The use of a parent's address for school enrollment does not provide that parent either tie-breaking authority or veto power

There is standardized language in many child custody parenting plans that determines which parent’s address will be used for the purpose of school enrollment. The Court of Appeals determined that the designation of a parent’s address for school enrollment purposes does not give that parent “tie-breaking” authority or “veto power” over school choice if the parents do not agree. If parents have joint decision-making authority, they are required to confer and try to come to an agreement; the courts are not going to allow a parent to end-run the school choice process based on the address of enrollment designation.

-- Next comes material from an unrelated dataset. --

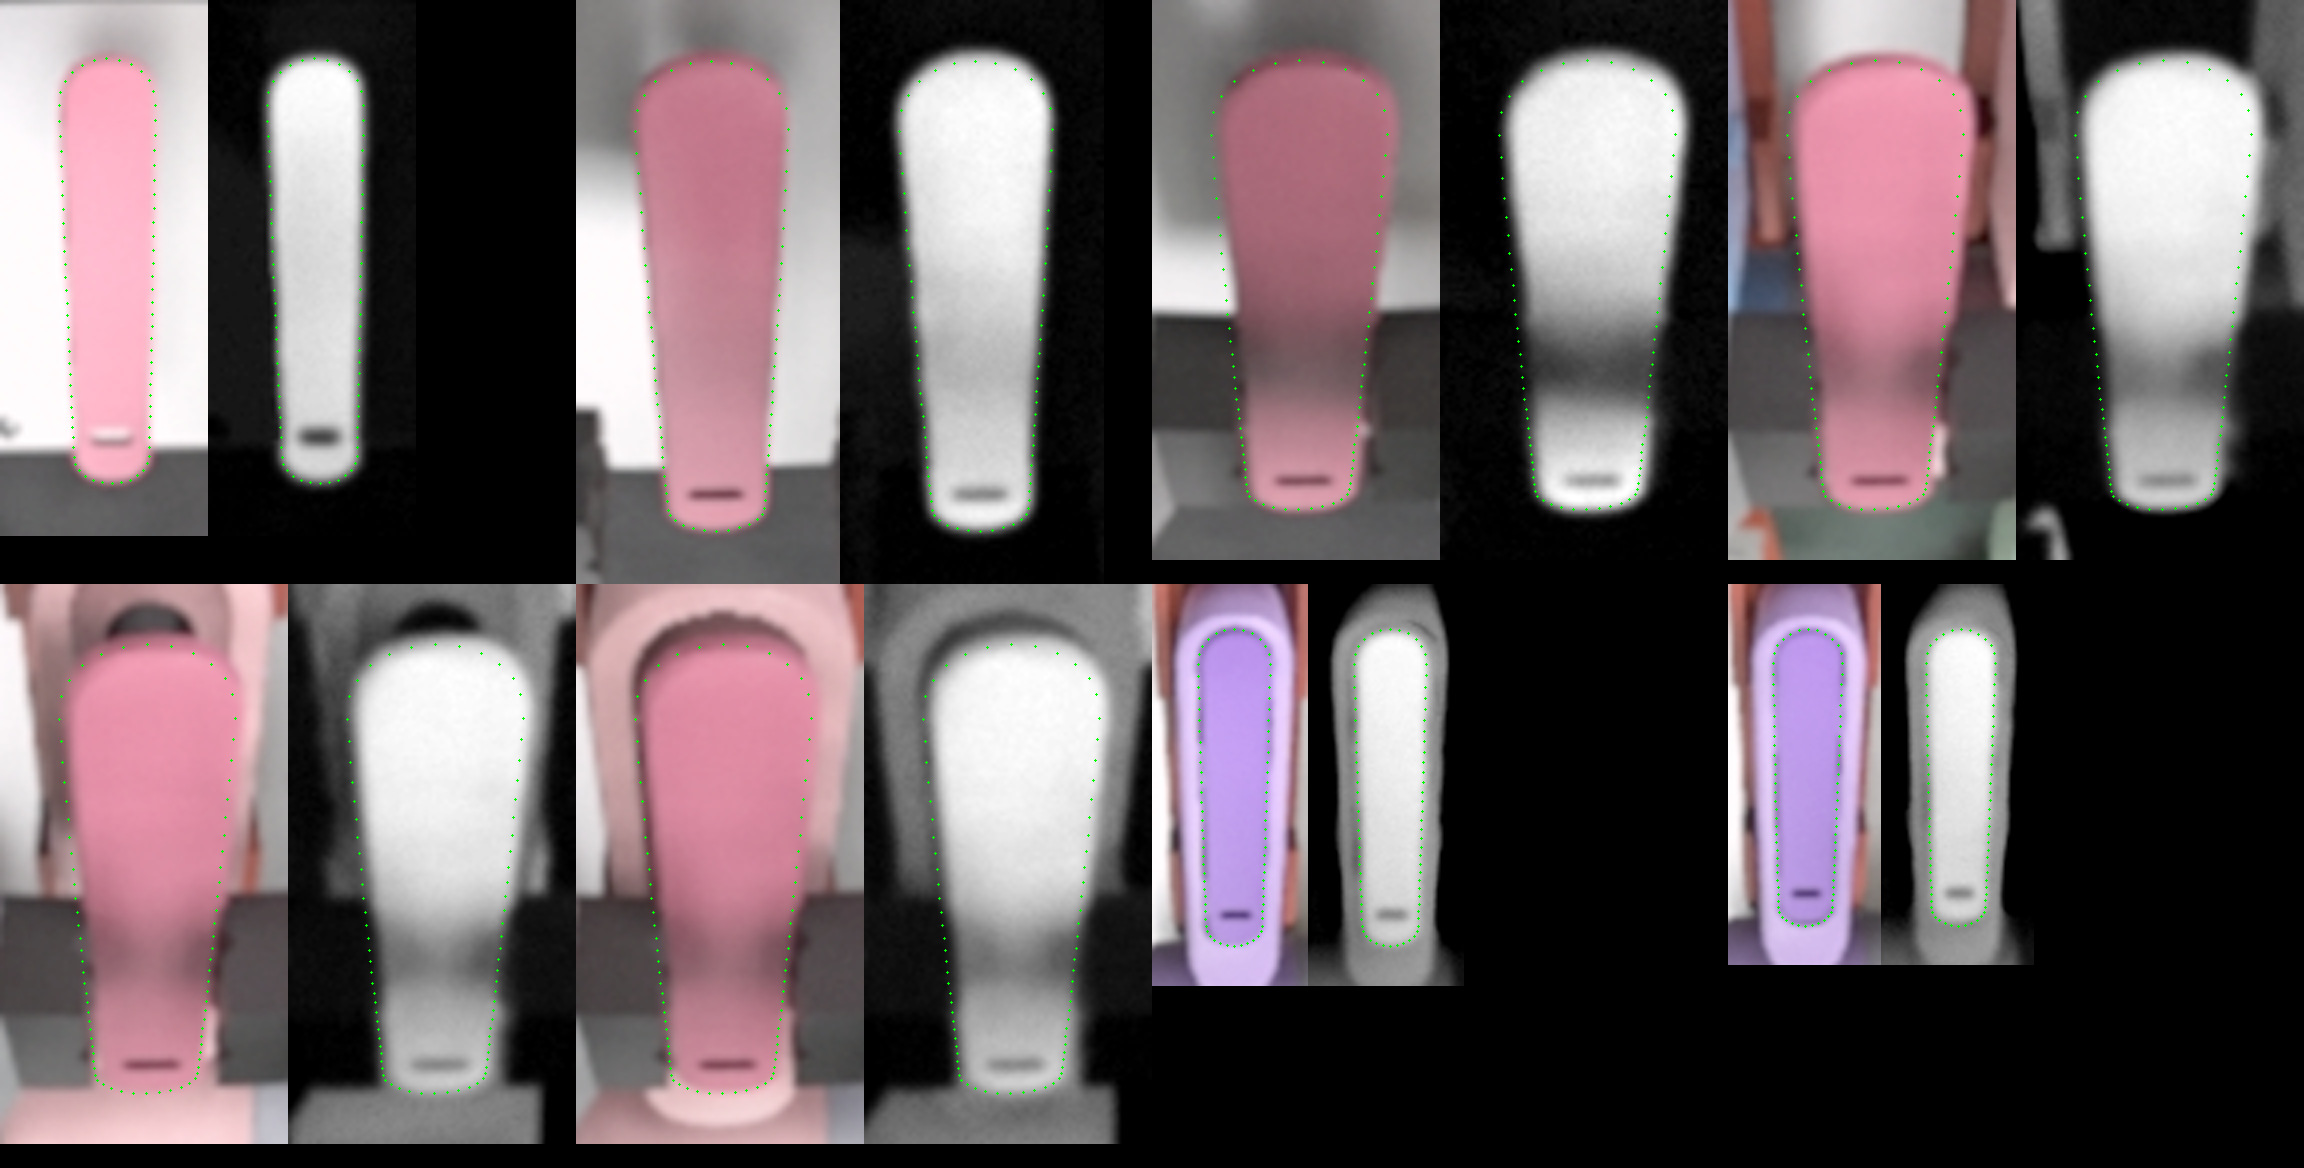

Courts can make decisions for parties who do not agree

More importantly, however, the Court of Appeals determined that Colorado courts have the authority to make decisions when the parents reach an impasse. Previous appellate decisions indicated that only parents, not courts, can make decisions for children. Not so anymore. Courts may act as tiebreakers and make decisions when parents cannot.


It is worth noting, too, that the Colorado Supreme Court currently has a case pending on this issue under its original jurisdiciton. There may be additional new law on this issue soon.


When should a Colorado court be a decision-maker instead of a parent?

This is not to say that courts must or should be the default decision-maker. Attorneys and parties should design processes that work well for the particular family and try to avoid adversarial decision-making processes whenever possible. It is rarely in children’s interests to have a judge – often a stranger to the children and with only passing information about the parties – make life-altering decisions about education or healthcare for a child whose parents cannot agree. While sometimes a court may be a necessary tiebreaker, the use of appropriate professionals (lawyers, mediators, arbitrators, parenting coordinators, decision-makers, mental health professionals, and others) can help resolve disputes, maintain parent control over outcomes, lower the temperature, and decrease conflict.